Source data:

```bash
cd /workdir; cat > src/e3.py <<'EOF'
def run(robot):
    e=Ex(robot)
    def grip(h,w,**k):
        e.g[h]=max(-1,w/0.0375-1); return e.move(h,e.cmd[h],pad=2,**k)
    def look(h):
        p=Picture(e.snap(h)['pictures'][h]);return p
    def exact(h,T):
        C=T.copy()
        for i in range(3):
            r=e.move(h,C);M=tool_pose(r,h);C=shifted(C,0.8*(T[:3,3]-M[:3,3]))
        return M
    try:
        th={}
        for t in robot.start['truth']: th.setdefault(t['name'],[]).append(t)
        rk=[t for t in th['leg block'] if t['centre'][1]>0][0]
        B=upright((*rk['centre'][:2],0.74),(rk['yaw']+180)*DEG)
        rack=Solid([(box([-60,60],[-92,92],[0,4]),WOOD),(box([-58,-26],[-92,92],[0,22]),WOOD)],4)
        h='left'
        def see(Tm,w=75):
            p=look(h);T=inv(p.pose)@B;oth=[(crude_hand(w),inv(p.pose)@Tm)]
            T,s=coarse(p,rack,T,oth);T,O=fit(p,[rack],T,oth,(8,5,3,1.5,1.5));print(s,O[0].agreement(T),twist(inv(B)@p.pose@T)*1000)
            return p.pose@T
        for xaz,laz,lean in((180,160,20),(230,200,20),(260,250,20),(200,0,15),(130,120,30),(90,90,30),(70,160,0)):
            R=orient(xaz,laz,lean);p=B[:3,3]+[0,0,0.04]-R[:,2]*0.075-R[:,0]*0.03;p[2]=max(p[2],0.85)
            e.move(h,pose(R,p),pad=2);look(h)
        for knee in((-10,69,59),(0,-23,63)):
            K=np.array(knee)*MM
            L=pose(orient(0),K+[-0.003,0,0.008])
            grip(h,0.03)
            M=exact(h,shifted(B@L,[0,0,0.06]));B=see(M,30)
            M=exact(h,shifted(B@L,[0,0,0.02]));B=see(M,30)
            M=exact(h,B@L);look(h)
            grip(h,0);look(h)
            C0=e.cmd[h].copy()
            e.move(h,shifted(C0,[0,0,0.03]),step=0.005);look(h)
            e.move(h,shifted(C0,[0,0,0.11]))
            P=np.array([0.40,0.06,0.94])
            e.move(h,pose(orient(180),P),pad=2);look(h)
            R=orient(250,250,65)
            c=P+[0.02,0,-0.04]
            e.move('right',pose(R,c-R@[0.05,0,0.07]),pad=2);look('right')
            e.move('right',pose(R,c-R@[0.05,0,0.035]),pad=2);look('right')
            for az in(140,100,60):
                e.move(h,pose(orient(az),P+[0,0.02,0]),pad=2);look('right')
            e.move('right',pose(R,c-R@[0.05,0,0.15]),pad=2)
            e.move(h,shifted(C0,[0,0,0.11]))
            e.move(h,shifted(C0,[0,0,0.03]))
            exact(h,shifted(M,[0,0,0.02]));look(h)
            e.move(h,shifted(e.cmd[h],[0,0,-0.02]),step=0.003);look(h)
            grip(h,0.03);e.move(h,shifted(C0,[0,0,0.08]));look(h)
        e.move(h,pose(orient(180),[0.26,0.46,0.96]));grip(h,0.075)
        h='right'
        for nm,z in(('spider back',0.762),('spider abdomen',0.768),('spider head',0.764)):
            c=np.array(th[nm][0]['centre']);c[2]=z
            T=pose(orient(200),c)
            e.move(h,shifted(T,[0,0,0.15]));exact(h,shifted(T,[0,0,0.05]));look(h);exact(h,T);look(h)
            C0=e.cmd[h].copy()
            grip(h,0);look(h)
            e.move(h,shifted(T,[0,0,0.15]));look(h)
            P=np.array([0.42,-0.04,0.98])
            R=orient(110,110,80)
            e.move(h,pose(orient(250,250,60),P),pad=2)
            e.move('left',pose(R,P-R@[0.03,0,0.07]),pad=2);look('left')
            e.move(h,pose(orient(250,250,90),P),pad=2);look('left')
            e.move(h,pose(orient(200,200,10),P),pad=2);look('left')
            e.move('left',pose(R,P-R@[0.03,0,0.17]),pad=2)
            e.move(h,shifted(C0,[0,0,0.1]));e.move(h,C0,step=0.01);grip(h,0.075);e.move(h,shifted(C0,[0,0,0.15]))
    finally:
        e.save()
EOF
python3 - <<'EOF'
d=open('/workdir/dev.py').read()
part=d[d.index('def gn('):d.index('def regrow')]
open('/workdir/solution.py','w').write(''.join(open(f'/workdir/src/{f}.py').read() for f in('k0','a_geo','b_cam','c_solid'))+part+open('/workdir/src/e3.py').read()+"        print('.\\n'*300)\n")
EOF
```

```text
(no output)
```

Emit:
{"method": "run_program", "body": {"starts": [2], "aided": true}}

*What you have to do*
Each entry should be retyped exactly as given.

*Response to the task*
```bash
cd /workdir; cat > src/e3.py <<'EOF'
def run(robot):
    e=Ex(robot)
    def grip(h,w,**k):
        e.g[h]=max(-1,w/0.0375-1); return e.move(h,e.cmd[h],pad=2,**k)
    def look(h):
        p=Picture(e.snap(h)['pictures'][h]);return p
    def exact(h,T):
        C=T.copy()
        for i in range(3):
            r=e.move(h,C);M=tool_pose(r,h);C=shifted(C,0.8*(T[:3,3]-M[:3,3]))
        return M
    try:
        th={}
        for t in robot.start['truth']: th.setdefault(t['name'],[]).append(t)
        rk=[t for t in th['leg block'] if t['centre'][1]>0][0]
        B=upright((*rk['centre'][:2],0.74),(rk['yaw']+180)*DEG)
        rack=Solid([(box([-60,60],[-92,92],[0,4]),WOOD),(box([-58,-26],[-92,92],[0,22]),WOOD)],4)
        h='left'
        def see(Tm,w=75):
            p=look(h);T=inv(p.pose)@B;oth=[(crude_hand(w),inv(p.pose)@Tm)]
            T,s=coarse(p,rack,T,oth);T,O=fit(p,[rack],T,oth,(8,5,3,1.5,1.5));print(s,O[0].agreement(T),twist(inv(B)@p.pose@T)*1000)
            return p.pose@T
        for xaz,laz,lean in((180,160,20),(230,200,20),(260,250,20),(200,0,15),(130,120,30),(90,90,30),(70,160,0)):
            R=orient(xaz,laz,lean);p=B[:3,3]+[0,0,0.04]-R[:,2]*0.075-R[:,0]*0.03;p[2]=max(p[2],0.85)
            e.move(h,pose(R,p),pad=2);look(h)
        for knee in((-10,69,59),(0,-23,63)):
            K=np.array(knee)*MM
            L=pose(orient(0),K+[-0.003,0,0.008])
            grip(h,0.03)
            M=exact(h,shifted(B@L,[0,0,0.06]));B=see(M,30)
            M=exact(h,shifted(B@L,[0,0,0.02]));B=see(M,30)
            M=exact(h,B@L);look(h)
            grip(h,0);look(h)
            C0=e.cmd[h].copy()
            e.move(h,shifted(C0,[0,0,0.03]),step=0.005);look(h)
            e.move(h,shifted(C0,[0,0,0.11]))
            P=np.array([0.40,0.06,0.94])
            e.move(h,pose(orient(180),P),pad=2);look(h)
            R=orient(250,250,65)
            c=P+[0.02,0,-0.04]
            e.move('right',pose(R,c-R@[0.05,0,0.07]),pad=2);look('right')
            e.move('right',pose(R,c-R@[0.05,0,0.035]),pad=2);look('right')
            for az in(140,100,60):
                e.move(h,pose(orient(az),P+[0,0.02,0]),pad=2);look('right')
            e.move('right',pose(R,c-R@[0.05,0,0.15]),pad=2)
            e.move(h,shifted(C0,[0,0,0.11]))
            e.move(h,shifted(C0,[0,0,0.03]))
            exact(h,shifted(M,[0,0,0.02]));look(h)
            e.move(h,shifted(e.cmd[h],[0,0,-0.02]),step=0.003);look(h)
            grip(h,0.03);e.move(h,shifted(C0,[0,0,0.08]));look(h)
        e.move(h,pose(orient(180),[0.26,0.46,0.96]));grip(h,0.075)
        h='right'
        for nm,z in(('spider back',0.762),('spider abdomen',0.768),('spider head',0.764)):
            c=np.array(th[nm][0]['centre']);c[2]=z
            T=pose(orient(200),c)
            e.move(h,shifted(T,[0,0,0.15]));exact(h,shifted(T,[0,0,0.05]));look(h);exact(h,T);look(h)
            C0=e.cmd[h].copy()
            grip(h,0);look(h)
            e.move(h,shifted(T,[0,0,0.15]));look(h)
            P=np.array([0.42,-0.04,0.98])
            R=orient(110,110,80)
            e.move(h,pose(orient(250,250,60),P),pad=2)
            e.move('left',pose(R,P-R@[0.03,0,0.07]),pad=2);look('left')
            e.move(h,pose(orient(250,250,90),P),pad=2);look('left')
            e.move(h,pose(orient(200,200,10),P),pad=2);look('left')
            e.move('left',pose(R,P-R@[0.03,0,0.17]),pad=2)
            e.move(h,shifted(C0,[0,0,0.1]));e.move(h,C0,step=0.01);grip(h,0.075);e.move(h,shifted(C0,[0,0,0.15]))
    finally:
        e.save()
EOF
python3 - <<'EOF'
d=open('/workdir/dev.py').read()
part=d[d.index('def gn('):d.index('def regrow')]
open('/workdir/solution.py','w').write(''.join(open(f'/workdir/src/{f}.py').read() for f in('k0','a_geo','b_cam','c_solid'))+part+open('/workdir/src/e3.py').read()+"        print('.\\n'*300)\n")
EOF
```

```text
(no output)
```

Emit:
{"method": "run_program", "body": {"starts": [2], "aided": true}}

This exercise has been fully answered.